Por Fabíola Mancilha Junqueira
Museus, teatros e casas de show ficaram impedidos de receber o público por vários meses desde o início da pandemia. Além de instaurar uma crise econômica no setor, a população se viu privada de opções de lazer, acesso à cultura e contato com o conhecimento proporcionado pelas exposições.
Doutorando e mestre pelo Programa de Pós-Graduação em Museologia e Patrimônio da Universidade Federal do Estado do Rio de Janeiro (Unirio), André Fabrício Silva comenta sobre o impacto do desemprego e a necessidade de repensar formas de contato com a população. “Quando analisamos as limitações de visitação do ponto de vista do público, talvez a consequência mais direta seja exatamente a perda do contato com as instituições culturais. Uma vez que as visitas aos museus permitem que o público tenha uma experiência transformadora, isso se perde com esse distanciamento”, diz. O pesquisador reflete sobre o tema no artigo “Pandemia, museu e virtualidade: a experiência museológica no “novo normal” e a ressignificação museal no ambiente virtual”, publicado revista Museus.

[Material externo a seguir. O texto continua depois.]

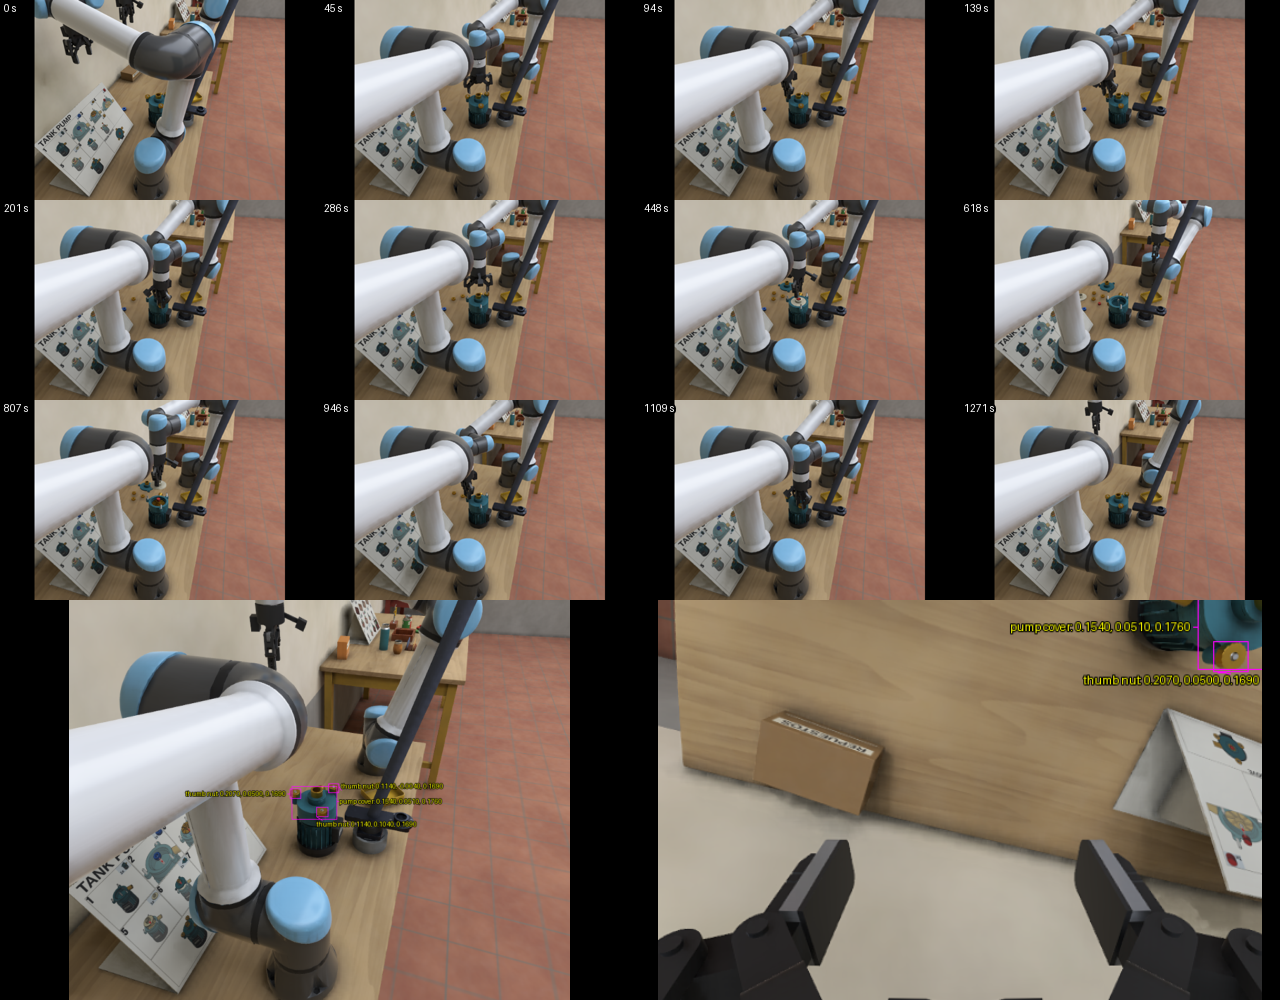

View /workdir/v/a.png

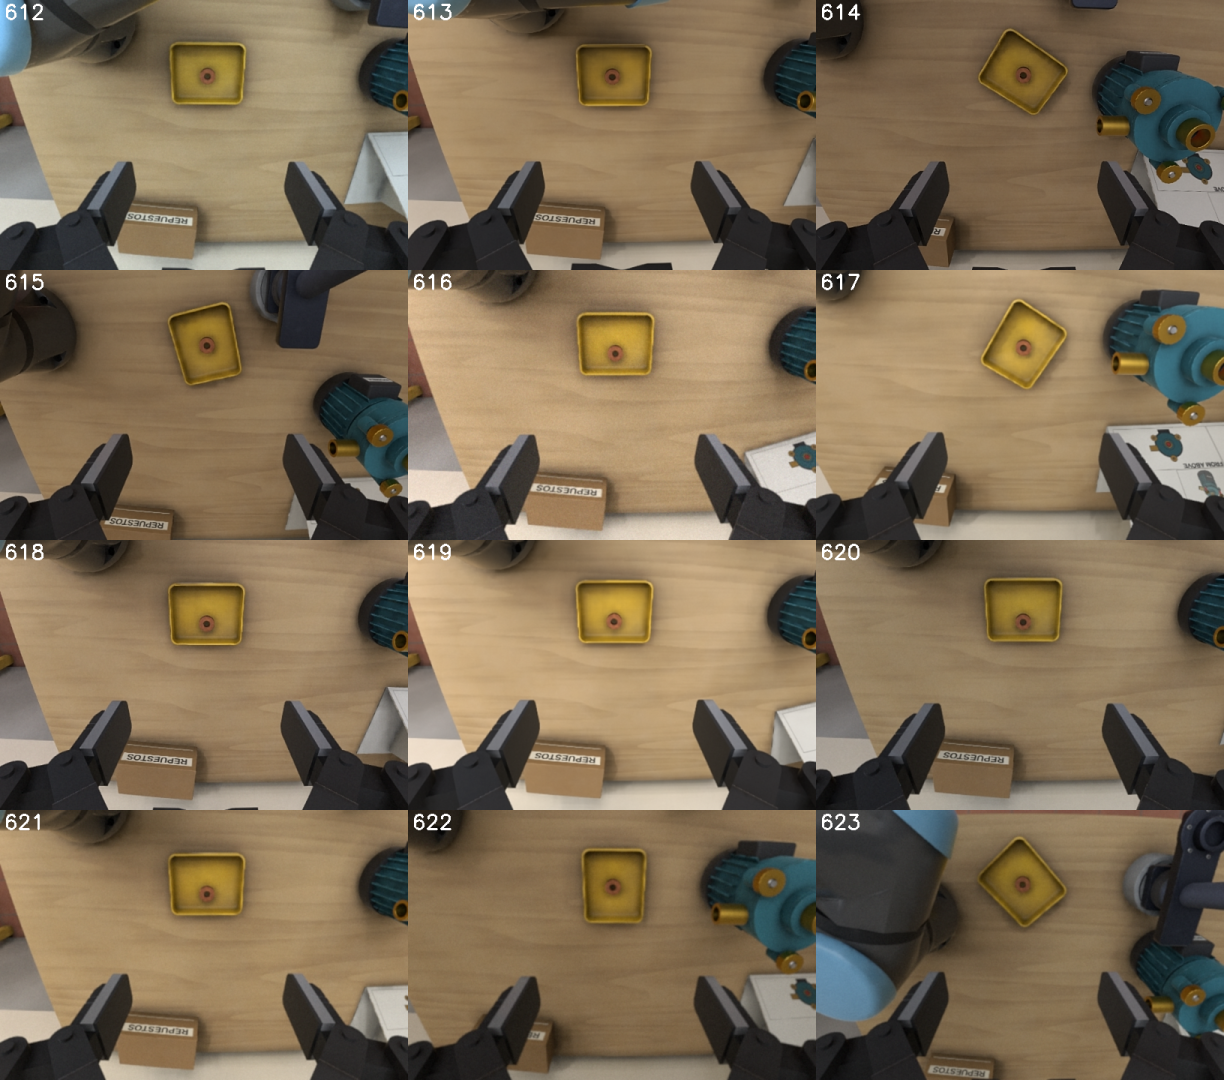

A pressão por medidas protetivas econômicas que subsidiassem a classe artística nesse período de contato restrito resultou na Lei Aldir Blanc, que garantiu recursos financeiros distribuídos a partir de setembro de 2020. Ainda assim, o impacto econômico sobre o setor foi preocupante. “Para os museus que funcionam em um espaço físico, o impacto foi a própria perda do público que, em muitos casos, por meio do pagamento de entradas e venda de produtos nas lojas, garantiam recursos para manter o funcionamento. Isso afetou diretamente o quadro de funcionários”, diz Andre.
“Praticamente 60% das instituições museológicas que possuem gestão mista, pensando na realidade da América Latina, tiveram que renunciar a parte de seus funcionários. Os mais afetados com demissão, suspensão ou readequação de contratos foram os responsáveis por visitas guiadas, mediações e ações educativas realizadas por serviço terceirizado nas exposições, lojas e cafeterias”, completa Andre. O dado foi divulgado pelo Observatório Ibero-Americano de Museus no repositório sobre a covid-19, onde estão disponíveis informações sobre o impacto da pandemia no ecossistema museus, bem como protocolos de abertura, medidas de apoio governamental ao setor, além de documentos e oferta de cursos.
Em decorrência da impossibilidade de visitação ao longo dos anos de 2020 e 2021, alternativas foram criadas para viabilizar o contato do público com a arte e a cultura. A disponibilização de acervos de museus e bibliotecas em ambiente virtual, processo que já havia começado em algumas instituições, teve de ser acelerada. A oferta de shows e espetáculos em lives pelas plataformas de redes sociais ganhou espaço nesse novo cenário.
Valéria Picolli, doutora em arquitetura e urbanismo pela USP e curadora-chefe da Pinacoteca do Estado de São Paulo, comenta que foi necessário providenciar medidas alternativas de contato com o público, migrando parte da sua programação para o ambiente virtual. “A Pinacoteca foi a primeira a iniciar um programa de postagens diárias sobre o acervo, que denominamos #pinadecasa. E também a propor semanalmente conversas com artistas, visitas virtuais a exposições, falas sobre os bastidores do museu, podcasts. Esse material está armazenado no Instagram do museu. Lançamos ainda uma exposição virtual de vídeos, que qualquer um podia assistir de casa.”, comenta Valéria.
“Tivemos que, muito rapidamente, pensar em estratégias para manter o público de alguma forma em contato com o museu. As equipes de educadores e de atendentes de sala, que são equipes grandes, tiveram que ser desviadas para outras funções. A direção da Pinacoteca se empenhou com muito afinco para evitar demissões. Foi uma reação em cadeia. Uma consequência importante foi o impacto financeiro. A programação do museu depende de captação de recursos via Lei Rouanet, com contrapartida de visibilidade do patrocinador. Com o museu fechado, obviamente a contrapartida se tornou inviável e os patrocinadores se tornaram mais reticentes”, destaca Valeria.
Com o avanço da vacinação, as medidas restritivas de circulação se abrandaram e o setor cultural voltou a abrir as portas. Em São Paulo, o Museu da Língua Portuguesa reabriu ao público em julho, após anos de intensos trabalhos para a reconstrução necessária em decorrência do incêndio ocorrido em 2015. Com uma exposição baseada em relatos de imigrantes em cartaz atualmente, Marina Toledo, coordenadora do Núcleo Educativo do museu, comenta o retorno da visitação. “As pessoas ficam muito tocadas, o sensível está à flor da pele. Temos visto muito isso”, diz.
Fabíola Mancilha Junqueira é formada em psicologia (FMU), com mestrado em psicologia clínica (PUCSP). Aluna da especialização em jornalismo científico (Labjor/Unicamp).